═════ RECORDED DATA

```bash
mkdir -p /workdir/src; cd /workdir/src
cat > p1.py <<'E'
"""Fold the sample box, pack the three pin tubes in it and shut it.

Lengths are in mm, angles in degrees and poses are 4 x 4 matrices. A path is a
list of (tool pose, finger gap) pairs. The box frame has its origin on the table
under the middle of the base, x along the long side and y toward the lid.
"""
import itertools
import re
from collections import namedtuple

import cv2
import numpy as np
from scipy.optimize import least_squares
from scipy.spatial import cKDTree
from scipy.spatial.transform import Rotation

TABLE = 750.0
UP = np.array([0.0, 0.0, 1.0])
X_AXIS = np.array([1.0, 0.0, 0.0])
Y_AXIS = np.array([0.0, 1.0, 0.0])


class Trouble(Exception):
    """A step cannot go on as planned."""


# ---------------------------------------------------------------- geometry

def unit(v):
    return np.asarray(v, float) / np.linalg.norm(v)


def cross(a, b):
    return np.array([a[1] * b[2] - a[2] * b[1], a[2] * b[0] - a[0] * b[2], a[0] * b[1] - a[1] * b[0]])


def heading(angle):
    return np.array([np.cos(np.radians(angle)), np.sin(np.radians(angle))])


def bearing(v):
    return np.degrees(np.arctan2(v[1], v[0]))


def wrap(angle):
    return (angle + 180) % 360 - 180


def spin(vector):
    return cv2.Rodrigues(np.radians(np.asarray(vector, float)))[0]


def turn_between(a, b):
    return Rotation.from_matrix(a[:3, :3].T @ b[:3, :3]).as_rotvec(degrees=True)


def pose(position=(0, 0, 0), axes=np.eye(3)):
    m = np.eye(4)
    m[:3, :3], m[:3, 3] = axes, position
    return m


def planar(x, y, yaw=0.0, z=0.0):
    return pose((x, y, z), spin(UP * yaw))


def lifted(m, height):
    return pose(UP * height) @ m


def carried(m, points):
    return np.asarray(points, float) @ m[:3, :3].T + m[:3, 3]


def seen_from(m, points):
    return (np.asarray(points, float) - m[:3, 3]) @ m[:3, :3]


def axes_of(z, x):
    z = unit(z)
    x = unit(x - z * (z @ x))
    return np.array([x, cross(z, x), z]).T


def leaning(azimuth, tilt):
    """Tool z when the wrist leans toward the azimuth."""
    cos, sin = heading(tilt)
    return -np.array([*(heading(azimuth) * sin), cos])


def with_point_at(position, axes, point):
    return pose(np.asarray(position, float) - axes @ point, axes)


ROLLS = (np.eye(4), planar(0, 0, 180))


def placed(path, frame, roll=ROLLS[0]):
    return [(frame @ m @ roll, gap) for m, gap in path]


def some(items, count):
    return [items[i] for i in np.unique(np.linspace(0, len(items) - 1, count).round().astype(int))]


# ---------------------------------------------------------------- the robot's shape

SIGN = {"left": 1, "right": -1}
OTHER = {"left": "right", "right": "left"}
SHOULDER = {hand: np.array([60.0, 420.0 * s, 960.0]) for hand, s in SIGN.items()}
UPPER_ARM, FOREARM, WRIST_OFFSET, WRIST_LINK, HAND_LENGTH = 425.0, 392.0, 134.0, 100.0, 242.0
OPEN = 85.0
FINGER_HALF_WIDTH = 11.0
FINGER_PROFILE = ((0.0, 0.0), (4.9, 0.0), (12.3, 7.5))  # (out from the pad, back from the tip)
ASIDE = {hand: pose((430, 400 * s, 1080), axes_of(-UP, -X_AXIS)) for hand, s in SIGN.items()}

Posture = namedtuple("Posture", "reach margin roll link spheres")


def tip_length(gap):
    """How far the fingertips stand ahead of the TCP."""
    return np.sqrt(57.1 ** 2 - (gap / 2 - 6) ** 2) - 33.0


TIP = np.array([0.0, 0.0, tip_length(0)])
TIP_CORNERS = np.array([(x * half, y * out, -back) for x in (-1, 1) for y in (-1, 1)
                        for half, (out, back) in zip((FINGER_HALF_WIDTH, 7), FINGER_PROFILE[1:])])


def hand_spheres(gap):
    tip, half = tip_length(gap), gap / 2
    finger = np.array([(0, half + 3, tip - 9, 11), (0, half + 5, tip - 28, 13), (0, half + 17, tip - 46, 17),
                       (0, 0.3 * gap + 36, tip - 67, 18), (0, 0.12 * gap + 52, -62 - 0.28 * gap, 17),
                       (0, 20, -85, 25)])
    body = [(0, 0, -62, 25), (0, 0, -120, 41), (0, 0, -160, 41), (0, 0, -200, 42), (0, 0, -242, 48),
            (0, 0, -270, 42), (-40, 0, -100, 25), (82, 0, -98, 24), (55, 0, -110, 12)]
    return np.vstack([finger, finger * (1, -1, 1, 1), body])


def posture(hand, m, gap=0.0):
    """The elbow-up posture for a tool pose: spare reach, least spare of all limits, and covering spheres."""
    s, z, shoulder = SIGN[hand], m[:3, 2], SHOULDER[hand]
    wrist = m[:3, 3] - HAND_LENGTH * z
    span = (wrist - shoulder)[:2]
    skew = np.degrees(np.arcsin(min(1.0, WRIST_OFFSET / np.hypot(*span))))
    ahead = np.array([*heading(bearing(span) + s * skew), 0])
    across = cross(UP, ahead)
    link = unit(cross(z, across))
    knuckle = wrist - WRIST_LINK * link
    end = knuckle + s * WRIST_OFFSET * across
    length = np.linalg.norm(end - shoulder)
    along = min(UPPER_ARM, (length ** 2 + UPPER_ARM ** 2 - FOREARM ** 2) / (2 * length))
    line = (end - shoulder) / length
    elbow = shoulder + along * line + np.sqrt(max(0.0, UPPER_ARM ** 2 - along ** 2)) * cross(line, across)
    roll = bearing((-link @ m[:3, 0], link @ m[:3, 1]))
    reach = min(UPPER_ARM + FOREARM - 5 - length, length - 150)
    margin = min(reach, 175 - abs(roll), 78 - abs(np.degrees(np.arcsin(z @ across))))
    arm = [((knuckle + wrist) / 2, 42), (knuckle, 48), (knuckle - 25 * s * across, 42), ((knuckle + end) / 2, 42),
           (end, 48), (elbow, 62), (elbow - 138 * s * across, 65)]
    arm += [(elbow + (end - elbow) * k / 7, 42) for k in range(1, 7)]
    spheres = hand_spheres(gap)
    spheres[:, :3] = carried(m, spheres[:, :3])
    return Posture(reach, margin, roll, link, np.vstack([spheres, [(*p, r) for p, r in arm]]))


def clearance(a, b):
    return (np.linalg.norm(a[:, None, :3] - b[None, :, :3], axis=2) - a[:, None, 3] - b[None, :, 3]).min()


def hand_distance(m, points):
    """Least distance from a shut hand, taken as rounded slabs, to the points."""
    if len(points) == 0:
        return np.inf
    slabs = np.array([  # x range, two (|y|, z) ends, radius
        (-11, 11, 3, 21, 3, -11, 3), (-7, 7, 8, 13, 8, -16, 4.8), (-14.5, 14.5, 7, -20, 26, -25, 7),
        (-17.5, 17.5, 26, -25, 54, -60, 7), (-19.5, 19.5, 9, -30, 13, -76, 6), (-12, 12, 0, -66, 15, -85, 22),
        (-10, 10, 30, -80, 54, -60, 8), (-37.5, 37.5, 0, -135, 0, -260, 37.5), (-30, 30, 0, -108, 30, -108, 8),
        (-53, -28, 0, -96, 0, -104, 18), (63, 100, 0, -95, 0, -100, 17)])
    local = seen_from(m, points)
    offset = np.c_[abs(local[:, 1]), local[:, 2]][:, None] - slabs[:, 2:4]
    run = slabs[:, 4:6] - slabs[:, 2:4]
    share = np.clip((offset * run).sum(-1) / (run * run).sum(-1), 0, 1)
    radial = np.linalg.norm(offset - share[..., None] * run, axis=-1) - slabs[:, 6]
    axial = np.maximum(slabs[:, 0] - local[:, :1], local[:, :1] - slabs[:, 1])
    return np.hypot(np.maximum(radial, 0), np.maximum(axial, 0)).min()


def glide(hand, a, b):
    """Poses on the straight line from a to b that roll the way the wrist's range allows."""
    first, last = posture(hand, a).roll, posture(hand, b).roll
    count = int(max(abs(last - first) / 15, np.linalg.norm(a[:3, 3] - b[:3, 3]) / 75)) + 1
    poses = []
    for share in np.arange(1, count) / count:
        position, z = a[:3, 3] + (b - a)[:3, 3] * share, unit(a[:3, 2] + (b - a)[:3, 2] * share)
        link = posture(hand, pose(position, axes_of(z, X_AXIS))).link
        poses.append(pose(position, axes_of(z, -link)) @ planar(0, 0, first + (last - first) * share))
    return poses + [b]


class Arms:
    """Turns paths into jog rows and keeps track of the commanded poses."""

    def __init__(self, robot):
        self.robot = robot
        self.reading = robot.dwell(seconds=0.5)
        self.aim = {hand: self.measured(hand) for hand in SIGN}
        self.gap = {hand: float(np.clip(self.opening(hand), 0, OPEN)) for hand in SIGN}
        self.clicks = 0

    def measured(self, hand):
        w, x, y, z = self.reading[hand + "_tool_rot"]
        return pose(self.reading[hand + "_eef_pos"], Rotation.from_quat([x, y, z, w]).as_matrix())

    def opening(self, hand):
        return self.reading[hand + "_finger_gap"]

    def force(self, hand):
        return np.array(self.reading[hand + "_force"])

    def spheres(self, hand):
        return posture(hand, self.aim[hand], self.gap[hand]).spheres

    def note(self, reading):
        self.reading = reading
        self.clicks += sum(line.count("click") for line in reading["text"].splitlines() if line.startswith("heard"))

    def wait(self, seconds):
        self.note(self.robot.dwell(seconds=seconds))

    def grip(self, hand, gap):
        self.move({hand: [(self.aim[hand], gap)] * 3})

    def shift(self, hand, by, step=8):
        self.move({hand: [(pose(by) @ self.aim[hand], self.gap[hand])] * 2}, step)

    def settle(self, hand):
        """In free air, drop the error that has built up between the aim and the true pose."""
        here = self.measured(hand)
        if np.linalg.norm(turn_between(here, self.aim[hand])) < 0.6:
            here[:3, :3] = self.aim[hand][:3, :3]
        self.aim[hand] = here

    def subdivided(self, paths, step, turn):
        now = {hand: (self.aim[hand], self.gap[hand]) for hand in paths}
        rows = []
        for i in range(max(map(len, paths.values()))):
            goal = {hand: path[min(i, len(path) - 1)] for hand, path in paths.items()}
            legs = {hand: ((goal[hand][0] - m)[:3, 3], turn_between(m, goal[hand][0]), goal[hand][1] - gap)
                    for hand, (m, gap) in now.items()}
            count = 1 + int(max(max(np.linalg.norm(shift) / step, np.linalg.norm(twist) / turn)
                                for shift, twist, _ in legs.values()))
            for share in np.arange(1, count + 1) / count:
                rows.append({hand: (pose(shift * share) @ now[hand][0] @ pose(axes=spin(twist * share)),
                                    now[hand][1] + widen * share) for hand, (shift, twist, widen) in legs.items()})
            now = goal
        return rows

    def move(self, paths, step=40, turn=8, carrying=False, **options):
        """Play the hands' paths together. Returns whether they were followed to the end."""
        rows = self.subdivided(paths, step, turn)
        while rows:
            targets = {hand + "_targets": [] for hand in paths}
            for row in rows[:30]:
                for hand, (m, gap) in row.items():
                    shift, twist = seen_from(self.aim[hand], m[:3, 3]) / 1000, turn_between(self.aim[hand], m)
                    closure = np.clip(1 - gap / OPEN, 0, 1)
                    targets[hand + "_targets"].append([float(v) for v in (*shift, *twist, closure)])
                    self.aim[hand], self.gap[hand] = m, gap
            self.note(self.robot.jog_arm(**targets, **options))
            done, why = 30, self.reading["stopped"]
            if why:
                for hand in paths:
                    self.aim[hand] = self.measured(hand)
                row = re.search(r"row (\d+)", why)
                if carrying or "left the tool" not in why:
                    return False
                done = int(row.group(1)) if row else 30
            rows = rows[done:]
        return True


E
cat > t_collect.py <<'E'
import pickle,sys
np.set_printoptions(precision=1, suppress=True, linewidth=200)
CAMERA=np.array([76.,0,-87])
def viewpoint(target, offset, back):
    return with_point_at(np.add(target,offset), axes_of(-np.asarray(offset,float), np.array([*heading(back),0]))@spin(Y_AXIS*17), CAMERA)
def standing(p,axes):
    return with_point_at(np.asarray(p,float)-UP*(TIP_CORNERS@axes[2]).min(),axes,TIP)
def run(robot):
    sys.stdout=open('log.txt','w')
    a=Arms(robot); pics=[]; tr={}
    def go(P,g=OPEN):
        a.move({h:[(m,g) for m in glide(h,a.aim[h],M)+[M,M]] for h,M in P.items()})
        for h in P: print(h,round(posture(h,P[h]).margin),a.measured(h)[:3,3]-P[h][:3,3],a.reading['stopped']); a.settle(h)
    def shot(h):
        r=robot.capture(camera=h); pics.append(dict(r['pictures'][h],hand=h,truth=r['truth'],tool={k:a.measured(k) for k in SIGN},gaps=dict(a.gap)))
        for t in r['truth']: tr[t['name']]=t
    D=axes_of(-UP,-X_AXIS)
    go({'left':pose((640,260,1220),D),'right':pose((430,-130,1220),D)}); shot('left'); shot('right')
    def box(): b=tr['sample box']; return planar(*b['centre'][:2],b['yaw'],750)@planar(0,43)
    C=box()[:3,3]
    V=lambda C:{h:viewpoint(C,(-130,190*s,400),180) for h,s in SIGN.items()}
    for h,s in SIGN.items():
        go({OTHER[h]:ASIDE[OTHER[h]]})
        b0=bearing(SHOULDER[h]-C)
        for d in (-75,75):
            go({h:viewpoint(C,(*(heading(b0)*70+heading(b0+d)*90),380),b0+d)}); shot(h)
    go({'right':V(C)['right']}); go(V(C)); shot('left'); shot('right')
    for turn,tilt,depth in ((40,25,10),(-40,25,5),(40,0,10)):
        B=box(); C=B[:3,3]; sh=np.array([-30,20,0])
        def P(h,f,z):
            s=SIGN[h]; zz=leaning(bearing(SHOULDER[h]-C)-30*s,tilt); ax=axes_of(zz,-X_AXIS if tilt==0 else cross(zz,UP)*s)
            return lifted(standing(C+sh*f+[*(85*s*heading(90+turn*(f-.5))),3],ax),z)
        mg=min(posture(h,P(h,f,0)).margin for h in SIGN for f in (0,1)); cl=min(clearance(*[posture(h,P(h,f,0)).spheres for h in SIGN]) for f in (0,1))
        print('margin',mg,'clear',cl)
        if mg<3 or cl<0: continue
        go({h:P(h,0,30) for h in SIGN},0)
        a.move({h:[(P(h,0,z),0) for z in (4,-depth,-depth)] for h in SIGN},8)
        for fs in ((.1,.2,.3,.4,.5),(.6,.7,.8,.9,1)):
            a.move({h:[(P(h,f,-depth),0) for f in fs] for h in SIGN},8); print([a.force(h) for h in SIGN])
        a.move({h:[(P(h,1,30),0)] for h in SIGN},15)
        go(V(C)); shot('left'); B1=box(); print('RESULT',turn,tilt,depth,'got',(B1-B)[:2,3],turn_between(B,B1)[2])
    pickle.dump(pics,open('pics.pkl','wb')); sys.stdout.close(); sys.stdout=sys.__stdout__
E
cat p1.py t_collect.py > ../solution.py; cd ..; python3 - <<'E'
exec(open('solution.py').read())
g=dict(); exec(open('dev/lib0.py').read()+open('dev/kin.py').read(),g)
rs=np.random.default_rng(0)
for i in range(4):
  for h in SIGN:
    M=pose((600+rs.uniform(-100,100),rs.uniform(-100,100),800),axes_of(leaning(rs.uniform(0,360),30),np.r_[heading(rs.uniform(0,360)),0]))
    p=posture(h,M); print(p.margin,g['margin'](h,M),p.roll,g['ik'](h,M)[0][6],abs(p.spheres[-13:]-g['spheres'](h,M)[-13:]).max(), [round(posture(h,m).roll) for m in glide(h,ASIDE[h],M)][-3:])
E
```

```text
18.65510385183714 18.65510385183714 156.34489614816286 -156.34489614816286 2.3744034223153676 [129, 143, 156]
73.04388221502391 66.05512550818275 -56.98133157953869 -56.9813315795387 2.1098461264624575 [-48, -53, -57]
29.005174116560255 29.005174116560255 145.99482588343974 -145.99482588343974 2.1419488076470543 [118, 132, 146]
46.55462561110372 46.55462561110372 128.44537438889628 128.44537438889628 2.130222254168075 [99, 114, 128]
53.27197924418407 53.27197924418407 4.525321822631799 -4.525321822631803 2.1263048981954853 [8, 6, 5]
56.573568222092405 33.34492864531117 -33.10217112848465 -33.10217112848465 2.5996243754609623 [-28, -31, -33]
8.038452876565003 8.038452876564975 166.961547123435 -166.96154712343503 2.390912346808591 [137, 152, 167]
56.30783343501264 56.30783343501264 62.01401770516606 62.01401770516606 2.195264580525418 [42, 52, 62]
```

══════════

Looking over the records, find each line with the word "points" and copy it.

def carried(m, points):
    return np.asarray(points, float) @ m[:3, :3].T + m[:3, 3]
def seen_from(m, points):
    return (np.asarray(points, float) - m[:3, 3]) @ m[:3, :3]
def hand_distance(m, points):
    """Least distance from a shut hand, taken as rounded slabs, to the points."""
    if len(points) == 0:
    local = seen_from(m, points)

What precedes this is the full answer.